Albrecht Dürer, Portrait of a Man (Sebastian Brant). 1520. Silver point drawing from the collection of the Berlin Kupferstichkabinett.

Sebastian Brant (1458–1521) was a noted German humanist, poet, legal scholar, anti-Reformation theologian, and author of one the classics of the genre of satire, Ship of Fools (Das Narrenshiff), which was first published in 1494 in Basel. Ship of Fools has been called the most important piece of German literature before Goethe’s The Sorrows of Young Werther. In the Latin translation of Jacob Locher (1497) it became the first book by a German author to have importance in European literature more generally. This portrait was made in Antwerp by Albrecht Dürer in 1520, by which time Brant was a senior figure in German letters. He was not, however, from a distinguished family. The son of an inn-keeper from Strasbourg, his father died when he was ten and he was raised mostly by his mother, born Barbara Picker.

In 1475, at the age of 17, Brant entered the recently founded University at Basel, where he studied philosophy initially, but quickly turned to law. He was teaching law there by 1486, both canon law and civil law, as well as humanities. Brant preferred the Roman-inspired civil law to ecclesiastically-based canon law, and was a lifelong supporter of the Holy Roman Empire, which he saw as a direct descendant of the Roman Empire. Allegiance to Emperor Maximilian and the Roman Church he saw as the only way of uniting Christendom in a hoped-for campaign to retake Constantinople and the Holy Land from the Turks.

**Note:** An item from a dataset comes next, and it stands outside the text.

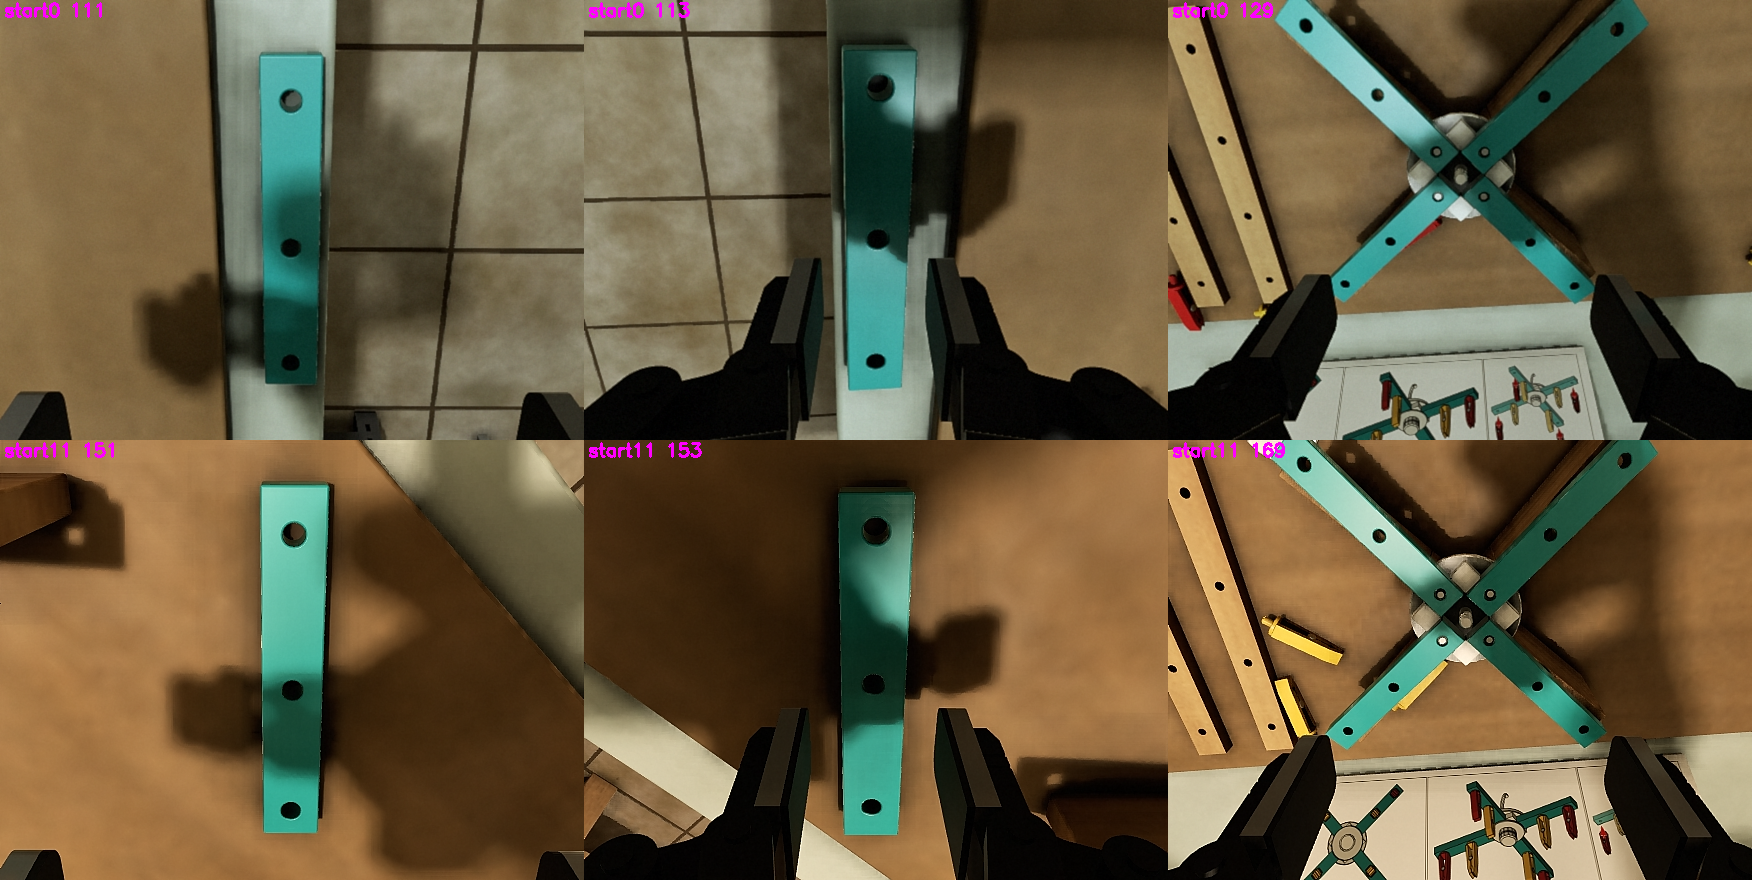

During the late 1480s Brant became interested in the new medium of printing, and started to work as a publication expert and advisor for the Basel book printers, editing manuscripts, reading proof, writing introductions or prefaces, and composing what we would call “blurbs” in the form of dedicatory Latin verse soliciting readers’ interest in newly published books. At least one-third of all volumes printed in Basel before 1490 show signs of his collaboration. Latin verse composition was one of Brant’s particular talents, and his substantial collected works include equal amounts of Latin and German.

Anonymous, “Of Useless Books” (1494). Woodcut to accompany Sebastian Brant’s Ship of Fools, Latin edition, Basel 1498. University of Houston Libraries

This is a fool, the first in the gallery of a hundred or so in Brant’s most celebrated work.

If on this ship I’m number one

For special reasons that was done,

Yes, I’m the first one here you see

Because I like my library.

Of splendid books I own no end,

But few that I can comprehend.

Ship of Fools was produced with the help and financial aid of Brant’s friend the printer Johann Bergmann von Olpe of Westphalia, and it is a magnificent piece of book binding with some of the finest woodcuts of the fifteenth century.

Here is a folio from the Latin version of 1497, in an exemplar from the John Carter Library. Each type of fool gets an illustration, which itself has a verse caption. Then there is a prose summary, and then the main part of the poem, around 30-70 lines.

On the strength of the success of Narrenschiff Brant was a famous man when, in 1500, he left Basel and traveled back to his native city to enter in 1501 the status of Syndic of the City. In 1503 he became Stadtschreiber or chancellor, a position he held until his death in 1521. From this position he began a collaboration with the great Strasbourg printer Johannes Grüninger, and the two produced the first German translation of the Aeneid in 1515.

Title Page
Sebastian Brant, Publii Virgilii Maronis Opera cum quinque vulgatis commentariis expolitissimisque figuris atque imaginibus nuper per Sebastianum Brant superadditis. Strasbourg: Johannis Grieninger, 1502.
Universitätsbibliothek Heidelberg

But one of his first projects when he returned to Strasbourg was the great Latin edition of the works of Vergil which is my main subject today. It appeared in 1502, comprising 540 leaves, with 214 specially made woodcuts.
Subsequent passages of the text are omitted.